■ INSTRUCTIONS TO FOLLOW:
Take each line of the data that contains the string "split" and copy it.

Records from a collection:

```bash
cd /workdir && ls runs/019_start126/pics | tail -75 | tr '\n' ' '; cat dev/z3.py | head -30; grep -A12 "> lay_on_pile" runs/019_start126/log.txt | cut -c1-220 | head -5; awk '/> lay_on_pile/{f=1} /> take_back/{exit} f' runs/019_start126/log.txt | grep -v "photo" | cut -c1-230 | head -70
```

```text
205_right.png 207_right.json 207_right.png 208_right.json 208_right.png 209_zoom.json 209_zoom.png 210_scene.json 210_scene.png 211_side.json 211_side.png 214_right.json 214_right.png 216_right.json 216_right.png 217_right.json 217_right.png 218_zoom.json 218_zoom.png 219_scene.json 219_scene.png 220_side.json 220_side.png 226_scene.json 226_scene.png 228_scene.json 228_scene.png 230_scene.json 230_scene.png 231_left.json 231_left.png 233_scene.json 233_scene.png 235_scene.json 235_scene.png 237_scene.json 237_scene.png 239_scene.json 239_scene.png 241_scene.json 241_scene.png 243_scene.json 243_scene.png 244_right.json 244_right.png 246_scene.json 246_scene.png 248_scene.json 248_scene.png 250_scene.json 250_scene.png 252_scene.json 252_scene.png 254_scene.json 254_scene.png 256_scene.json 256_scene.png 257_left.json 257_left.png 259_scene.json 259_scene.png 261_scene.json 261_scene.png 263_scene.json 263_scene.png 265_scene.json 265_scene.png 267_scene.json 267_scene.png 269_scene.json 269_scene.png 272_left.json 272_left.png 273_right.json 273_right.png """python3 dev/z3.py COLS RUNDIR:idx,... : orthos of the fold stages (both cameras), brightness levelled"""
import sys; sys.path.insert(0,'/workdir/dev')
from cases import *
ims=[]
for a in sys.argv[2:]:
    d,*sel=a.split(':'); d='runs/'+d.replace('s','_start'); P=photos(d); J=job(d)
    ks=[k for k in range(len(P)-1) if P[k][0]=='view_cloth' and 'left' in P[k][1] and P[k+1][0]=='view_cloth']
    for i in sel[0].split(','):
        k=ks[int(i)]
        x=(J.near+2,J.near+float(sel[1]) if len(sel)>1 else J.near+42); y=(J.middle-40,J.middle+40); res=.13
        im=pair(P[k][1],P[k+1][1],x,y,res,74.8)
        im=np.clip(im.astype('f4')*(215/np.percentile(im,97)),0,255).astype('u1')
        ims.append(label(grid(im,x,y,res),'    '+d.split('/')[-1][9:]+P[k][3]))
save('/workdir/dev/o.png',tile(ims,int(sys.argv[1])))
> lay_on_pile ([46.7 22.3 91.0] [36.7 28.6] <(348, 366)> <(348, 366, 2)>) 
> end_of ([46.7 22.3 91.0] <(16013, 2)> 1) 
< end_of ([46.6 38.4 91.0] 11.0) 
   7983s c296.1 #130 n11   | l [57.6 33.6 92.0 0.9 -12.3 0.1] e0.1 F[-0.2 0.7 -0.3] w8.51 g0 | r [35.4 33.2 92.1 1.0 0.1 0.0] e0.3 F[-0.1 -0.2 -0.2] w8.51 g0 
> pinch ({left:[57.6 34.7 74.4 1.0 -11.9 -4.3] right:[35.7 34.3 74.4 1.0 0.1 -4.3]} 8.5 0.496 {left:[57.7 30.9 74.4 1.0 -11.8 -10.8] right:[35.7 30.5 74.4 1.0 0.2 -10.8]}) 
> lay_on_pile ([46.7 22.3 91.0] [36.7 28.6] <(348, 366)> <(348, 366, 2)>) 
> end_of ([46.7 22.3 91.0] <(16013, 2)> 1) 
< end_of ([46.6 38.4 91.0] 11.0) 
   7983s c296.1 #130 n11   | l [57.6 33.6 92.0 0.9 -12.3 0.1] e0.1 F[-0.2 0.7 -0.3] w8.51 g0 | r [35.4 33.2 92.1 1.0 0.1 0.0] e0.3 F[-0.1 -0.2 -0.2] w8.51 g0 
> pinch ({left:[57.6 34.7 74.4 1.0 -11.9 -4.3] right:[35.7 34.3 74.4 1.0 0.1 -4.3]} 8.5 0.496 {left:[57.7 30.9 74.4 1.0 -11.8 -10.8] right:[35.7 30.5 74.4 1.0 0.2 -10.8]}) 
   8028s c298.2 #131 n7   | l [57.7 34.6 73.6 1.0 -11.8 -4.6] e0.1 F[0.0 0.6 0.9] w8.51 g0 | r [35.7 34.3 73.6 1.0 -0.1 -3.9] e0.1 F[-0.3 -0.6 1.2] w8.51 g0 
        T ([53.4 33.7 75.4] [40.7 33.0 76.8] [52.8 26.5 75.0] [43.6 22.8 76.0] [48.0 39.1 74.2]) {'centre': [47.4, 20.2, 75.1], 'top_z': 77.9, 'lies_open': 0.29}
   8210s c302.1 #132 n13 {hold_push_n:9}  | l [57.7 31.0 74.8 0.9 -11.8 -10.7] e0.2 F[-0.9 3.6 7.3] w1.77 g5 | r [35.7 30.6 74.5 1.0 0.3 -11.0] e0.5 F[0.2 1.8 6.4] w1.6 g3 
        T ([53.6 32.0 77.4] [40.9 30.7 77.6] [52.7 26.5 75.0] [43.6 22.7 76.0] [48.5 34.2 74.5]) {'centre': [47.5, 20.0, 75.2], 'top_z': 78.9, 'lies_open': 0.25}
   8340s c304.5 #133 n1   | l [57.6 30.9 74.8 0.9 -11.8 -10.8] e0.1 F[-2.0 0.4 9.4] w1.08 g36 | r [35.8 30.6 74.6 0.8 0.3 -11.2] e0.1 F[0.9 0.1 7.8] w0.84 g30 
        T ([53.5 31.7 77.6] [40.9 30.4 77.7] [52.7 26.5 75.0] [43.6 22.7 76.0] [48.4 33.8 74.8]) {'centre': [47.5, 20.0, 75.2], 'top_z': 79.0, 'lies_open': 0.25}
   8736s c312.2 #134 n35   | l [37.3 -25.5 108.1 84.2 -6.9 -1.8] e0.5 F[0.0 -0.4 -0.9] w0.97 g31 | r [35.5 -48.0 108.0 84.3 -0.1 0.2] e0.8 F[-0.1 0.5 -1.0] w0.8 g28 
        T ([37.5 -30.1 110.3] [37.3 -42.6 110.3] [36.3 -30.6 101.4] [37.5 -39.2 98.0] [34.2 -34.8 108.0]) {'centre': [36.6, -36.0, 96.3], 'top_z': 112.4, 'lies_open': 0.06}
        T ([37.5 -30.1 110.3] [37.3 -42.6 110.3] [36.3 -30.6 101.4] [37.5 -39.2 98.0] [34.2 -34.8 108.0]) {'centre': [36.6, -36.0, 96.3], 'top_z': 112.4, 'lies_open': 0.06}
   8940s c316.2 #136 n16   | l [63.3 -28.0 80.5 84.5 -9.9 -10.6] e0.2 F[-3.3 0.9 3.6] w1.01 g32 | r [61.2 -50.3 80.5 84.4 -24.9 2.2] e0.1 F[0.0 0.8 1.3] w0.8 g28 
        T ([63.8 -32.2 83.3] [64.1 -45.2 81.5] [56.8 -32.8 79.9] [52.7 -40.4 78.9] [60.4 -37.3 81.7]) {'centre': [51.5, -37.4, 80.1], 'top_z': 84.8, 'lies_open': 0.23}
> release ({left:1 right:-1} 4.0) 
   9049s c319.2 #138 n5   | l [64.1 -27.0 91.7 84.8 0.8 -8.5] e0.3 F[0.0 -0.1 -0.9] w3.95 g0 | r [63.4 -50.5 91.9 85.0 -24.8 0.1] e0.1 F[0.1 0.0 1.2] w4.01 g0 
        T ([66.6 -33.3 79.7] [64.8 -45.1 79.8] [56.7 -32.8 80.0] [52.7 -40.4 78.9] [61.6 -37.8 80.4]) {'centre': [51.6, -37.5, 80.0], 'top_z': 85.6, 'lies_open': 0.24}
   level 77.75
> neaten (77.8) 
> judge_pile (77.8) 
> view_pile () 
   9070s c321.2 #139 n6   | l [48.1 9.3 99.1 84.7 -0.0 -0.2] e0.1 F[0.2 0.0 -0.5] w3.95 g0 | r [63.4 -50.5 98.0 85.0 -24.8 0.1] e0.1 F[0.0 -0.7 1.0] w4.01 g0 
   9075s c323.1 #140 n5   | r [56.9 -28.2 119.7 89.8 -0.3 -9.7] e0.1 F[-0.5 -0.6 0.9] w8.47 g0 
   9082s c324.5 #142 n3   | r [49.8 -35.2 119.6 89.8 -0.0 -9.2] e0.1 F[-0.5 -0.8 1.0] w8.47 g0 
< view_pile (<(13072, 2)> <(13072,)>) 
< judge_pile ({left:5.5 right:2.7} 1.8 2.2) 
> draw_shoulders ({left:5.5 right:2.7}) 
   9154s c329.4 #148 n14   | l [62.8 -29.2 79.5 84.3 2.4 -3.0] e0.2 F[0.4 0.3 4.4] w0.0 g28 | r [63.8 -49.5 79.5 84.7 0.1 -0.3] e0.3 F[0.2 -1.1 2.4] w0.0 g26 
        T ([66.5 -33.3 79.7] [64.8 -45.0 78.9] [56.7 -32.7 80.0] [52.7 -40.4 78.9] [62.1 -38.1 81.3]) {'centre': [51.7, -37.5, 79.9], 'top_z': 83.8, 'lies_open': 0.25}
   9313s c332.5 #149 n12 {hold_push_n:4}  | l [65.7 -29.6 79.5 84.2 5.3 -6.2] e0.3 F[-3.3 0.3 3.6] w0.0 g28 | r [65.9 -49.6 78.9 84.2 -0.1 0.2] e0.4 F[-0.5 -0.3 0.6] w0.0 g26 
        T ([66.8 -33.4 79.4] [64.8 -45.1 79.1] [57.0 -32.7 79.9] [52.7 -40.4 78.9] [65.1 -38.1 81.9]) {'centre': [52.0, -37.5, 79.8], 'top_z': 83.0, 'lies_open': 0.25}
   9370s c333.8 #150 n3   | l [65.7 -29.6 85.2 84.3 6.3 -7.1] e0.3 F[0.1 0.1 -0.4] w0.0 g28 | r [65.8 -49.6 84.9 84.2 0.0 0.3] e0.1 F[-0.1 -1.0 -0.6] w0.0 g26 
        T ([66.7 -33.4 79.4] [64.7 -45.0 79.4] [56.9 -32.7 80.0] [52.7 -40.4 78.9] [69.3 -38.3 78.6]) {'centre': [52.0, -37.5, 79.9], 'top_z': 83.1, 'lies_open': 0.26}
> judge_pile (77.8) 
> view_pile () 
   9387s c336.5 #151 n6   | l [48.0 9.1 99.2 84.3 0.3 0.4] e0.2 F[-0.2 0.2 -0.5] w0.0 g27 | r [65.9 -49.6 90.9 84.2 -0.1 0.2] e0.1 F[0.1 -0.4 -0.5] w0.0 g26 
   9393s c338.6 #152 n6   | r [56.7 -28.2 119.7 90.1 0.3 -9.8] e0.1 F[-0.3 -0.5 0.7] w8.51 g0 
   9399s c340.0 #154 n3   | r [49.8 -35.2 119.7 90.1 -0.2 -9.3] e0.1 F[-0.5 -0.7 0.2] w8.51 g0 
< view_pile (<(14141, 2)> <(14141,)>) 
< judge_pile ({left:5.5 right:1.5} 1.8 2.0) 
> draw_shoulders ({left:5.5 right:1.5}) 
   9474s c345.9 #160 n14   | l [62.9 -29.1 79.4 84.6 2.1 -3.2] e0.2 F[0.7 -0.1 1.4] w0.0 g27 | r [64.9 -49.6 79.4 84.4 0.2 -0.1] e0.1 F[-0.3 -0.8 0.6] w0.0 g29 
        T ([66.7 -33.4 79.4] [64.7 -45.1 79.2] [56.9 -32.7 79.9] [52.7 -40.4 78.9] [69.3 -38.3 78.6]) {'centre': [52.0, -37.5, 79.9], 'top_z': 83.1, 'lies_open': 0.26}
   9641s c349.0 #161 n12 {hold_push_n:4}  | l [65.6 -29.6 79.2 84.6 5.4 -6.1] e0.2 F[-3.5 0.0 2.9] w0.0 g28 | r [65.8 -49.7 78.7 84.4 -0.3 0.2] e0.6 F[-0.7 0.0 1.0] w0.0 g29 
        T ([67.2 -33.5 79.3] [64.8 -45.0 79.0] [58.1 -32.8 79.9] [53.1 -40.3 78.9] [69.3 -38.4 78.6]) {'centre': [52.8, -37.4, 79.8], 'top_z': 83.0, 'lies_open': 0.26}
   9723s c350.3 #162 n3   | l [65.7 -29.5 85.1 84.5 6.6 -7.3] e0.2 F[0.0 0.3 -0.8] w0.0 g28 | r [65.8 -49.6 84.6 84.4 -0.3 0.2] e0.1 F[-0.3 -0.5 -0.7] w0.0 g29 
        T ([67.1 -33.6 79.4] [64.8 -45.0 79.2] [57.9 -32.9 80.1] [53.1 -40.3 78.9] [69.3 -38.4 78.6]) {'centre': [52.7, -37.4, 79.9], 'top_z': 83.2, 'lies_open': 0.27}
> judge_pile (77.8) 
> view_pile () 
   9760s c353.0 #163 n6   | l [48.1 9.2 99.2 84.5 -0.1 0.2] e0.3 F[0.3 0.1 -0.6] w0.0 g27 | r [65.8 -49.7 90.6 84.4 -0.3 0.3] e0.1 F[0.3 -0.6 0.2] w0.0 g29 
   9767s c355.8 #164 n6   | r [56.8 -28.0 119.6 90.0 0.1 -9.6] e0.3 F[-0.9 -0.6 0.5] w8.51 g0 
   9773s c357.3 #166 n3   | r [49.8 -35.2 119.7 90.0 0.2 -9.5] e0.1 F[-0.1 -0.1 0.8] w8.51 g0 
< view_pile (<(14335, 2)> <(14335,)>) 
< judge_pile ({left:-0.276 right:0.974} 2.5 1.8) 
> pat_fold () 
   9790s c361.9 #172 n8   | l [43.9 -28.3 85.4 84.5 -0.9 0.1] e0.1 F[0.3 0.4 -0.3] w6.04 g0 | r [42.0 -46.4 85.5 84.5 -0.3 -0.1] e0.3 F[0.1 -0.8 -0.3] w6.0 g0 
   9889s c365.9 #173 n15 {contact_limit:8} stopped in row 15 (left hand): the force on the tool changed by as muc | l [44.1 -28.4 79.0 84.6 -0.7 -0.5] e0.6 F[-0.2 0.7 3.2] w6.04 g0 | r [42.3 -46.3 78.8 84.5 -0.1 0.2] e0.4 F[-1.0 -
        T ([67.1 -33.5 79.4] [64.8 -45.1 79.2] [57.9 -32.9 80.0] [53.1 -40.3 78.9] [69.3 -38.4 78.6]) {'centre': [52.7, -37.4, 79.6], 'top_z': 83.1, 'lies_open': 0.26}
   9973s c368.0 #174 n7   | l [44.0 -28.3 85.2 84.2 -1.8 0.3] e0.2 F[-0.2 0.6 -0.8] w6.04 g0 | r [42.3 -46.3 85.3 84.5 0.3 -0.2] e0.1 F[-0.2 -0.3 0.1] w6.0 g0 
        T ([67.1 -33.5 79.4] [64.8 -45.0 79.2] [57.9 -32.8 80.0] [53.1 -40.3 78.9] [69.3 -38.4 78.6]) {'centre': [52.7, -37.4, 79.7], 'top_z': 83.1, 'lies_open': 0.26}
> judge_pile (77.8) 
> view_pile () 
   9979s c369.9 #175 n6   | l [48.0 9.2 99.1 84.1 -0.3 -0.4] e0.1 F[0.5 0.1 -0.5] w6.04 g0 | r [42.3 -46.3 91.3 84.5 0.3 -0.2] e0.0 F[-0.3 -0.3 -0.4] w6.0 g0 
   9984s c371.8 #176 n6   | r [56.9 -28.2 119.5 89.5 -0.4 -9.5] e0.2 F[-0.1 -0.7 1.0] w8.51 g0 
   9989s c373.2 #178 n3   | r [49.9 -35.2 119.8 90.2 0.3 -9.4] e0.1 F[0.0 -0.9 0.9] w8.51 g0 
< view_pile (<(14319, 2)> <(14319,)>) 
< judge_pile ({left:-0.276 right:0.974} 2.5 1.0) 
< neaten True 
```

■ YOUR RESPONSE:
    d,*sel=a.split(':'); d='runs/'+d.replace('s','_start'); P=photos(d); J=job(d)
    for i in sel[0].split(','):
        ims.append(label(grid(im,x,y,res),'    '+d.split('/')[-1][9:]+P[k][3]))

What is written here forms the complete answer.